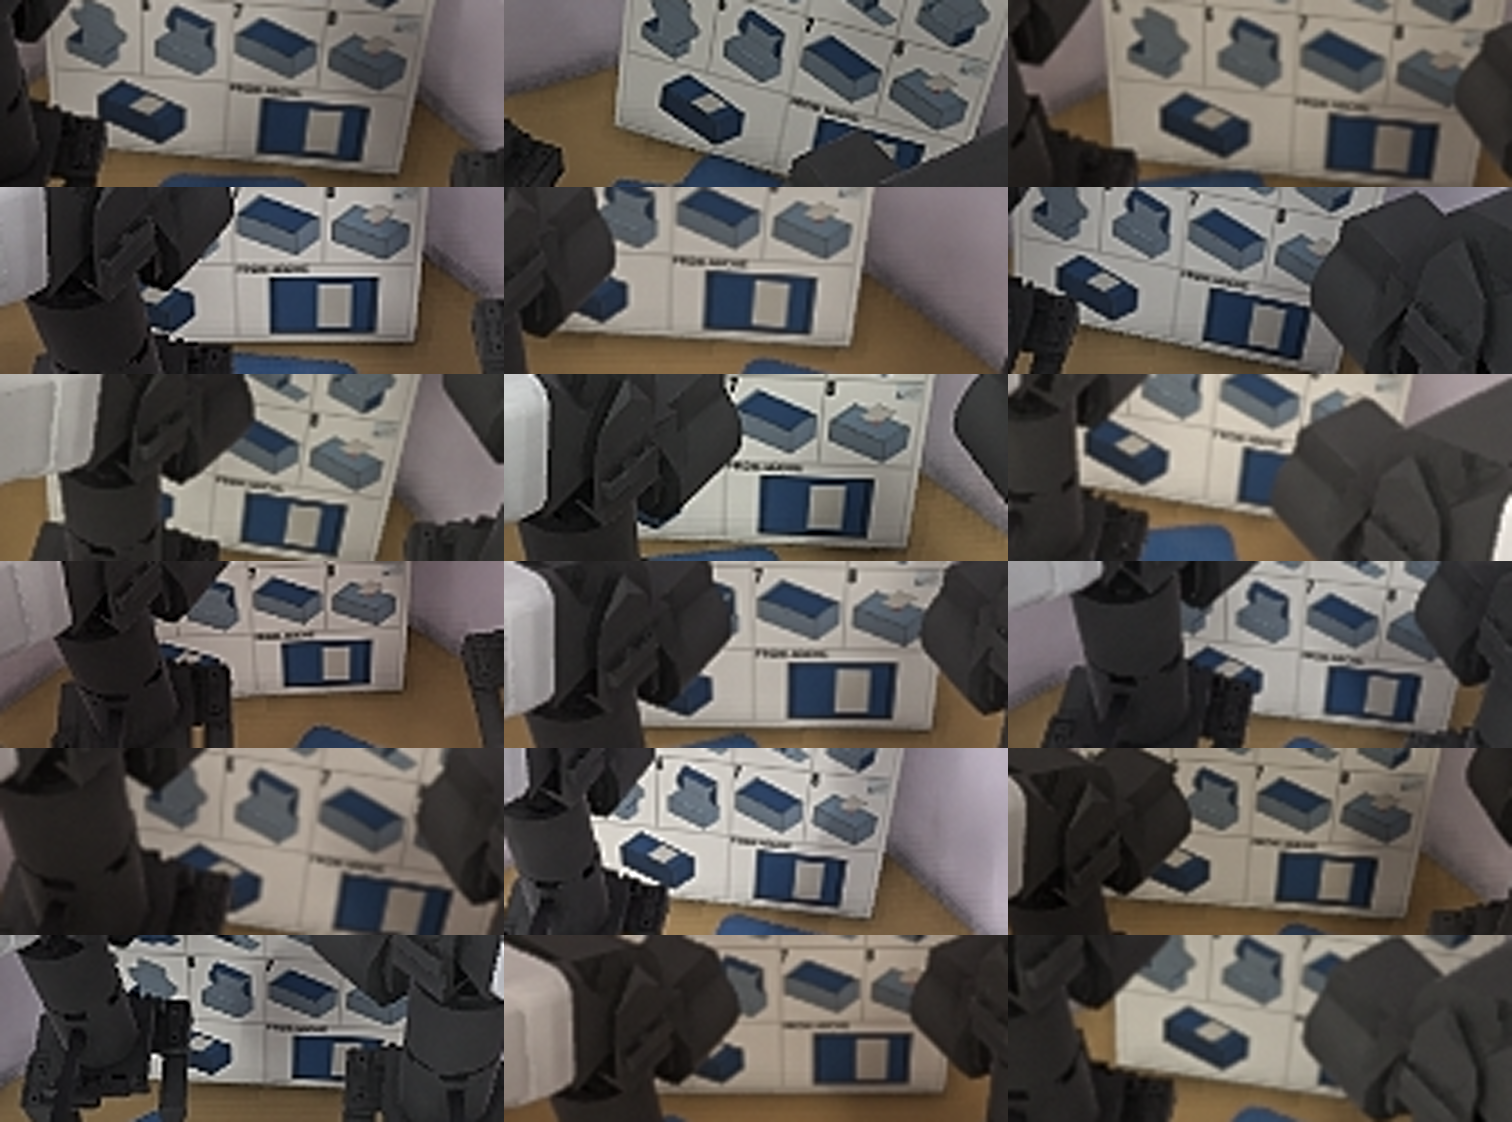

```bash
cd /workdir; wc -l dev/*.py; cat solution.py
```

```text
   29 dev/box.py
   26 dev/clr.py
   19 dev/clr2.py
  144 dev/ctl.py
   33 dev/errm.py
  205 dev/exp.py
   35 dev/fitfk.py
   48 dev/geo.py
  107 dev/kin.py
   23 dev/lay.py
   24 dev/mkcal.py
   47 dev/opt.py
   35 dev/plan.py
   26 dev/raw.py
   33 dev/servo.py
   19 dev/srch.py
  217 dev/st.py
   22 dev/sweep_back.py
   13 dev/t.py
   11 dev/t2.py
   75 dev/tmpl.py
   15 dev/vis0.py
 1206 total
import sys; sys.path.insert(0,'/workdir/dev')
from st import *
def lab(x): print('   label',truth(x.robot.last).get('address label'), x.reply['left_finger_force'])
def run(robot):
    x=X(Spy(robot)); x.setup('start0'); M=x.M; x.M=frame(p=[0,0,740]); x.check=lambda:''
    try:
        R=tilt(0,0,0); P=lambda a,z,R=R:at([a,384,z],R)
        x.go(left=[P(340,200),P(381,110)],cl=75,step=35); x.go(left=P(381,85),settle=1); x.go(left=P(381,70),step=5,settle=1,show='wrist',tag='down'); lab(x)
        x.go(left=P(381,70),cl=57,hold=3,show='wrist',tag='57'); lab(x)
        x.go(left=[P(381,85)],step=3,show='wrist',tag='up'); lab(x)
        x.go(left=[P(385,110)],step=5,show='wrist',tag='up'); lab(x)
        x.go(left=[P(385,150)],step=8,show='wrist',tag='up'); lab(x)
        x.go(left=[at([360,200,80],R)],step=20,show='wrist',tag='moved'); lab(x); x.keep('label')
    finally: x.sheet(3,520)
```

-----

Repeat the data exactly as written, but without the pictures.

```bash
cd /workdir; wc -l dev/*.py; cat solution.py
```

```text
   29 dev/box.py
   26 dev/clr.py
   19 dev/clr2.py
  144 dev/ctl.py
   33 dev/errm.py
  205 dev/exp.py
   35 dev/fitfk.py
   48 dev/geo.py
  107 dev/kin.py
   23 dev/lay.py
   24 dev/mkcal.py
   47 dev/opt.py
   35 dev/plan.py
   26 dev/raw.py
   33 dev/servo.py
   19 dev/srch.py
  217 dev/st.py
   22 dev/sweep_back.py
   13 dev/t.py
   11 dev/t2.py
   75 dev/tmpl.py
   15 dev/vis0.py
 1206 total
import sys; sys.path.insert(0,'/workdir/dev')
from st import *
def lab(x): print('   label',truth(x.robot.last).get('address label'), x.reply['left_finger_force'])
def run(robot):
    x=X(Spy(robot)); x.setup('start0'); M=x.M; x.M=frame(p=[0,0,740]); x.check=lambda:''
    try:
        R=tilt(0,0,0); P=lambda a,z,R=R:at([a,384,z],R)
        x.go(left=[P(340,200),P(381,110)],cl=75,step=35); x.go(left=P(381,85),settle=1); x.go(left=P(381,70),step=5,settle=1,show='wrist',tag='down'); lab(x)
        x.go(left=P(381,70),cl=57,hold=3,show='wrist',tag='57'); lab(x)
        x.go(left=[P(381,85)],step=3,show='wrist',tag='up'); lab(x)
        x.go(left=[P(385,110)],step=5,show='wrist',tag='up'); lab(x)
        x.go(left=[P(385,150)],step=8,show='wrist',tag='up'); lab(x)
        x.go(left=[at([360,200,80],R)],step=20,show='wrist',tag='moved'); lab(x); x.keep('label')
    finally: x.sheet(3,520)
```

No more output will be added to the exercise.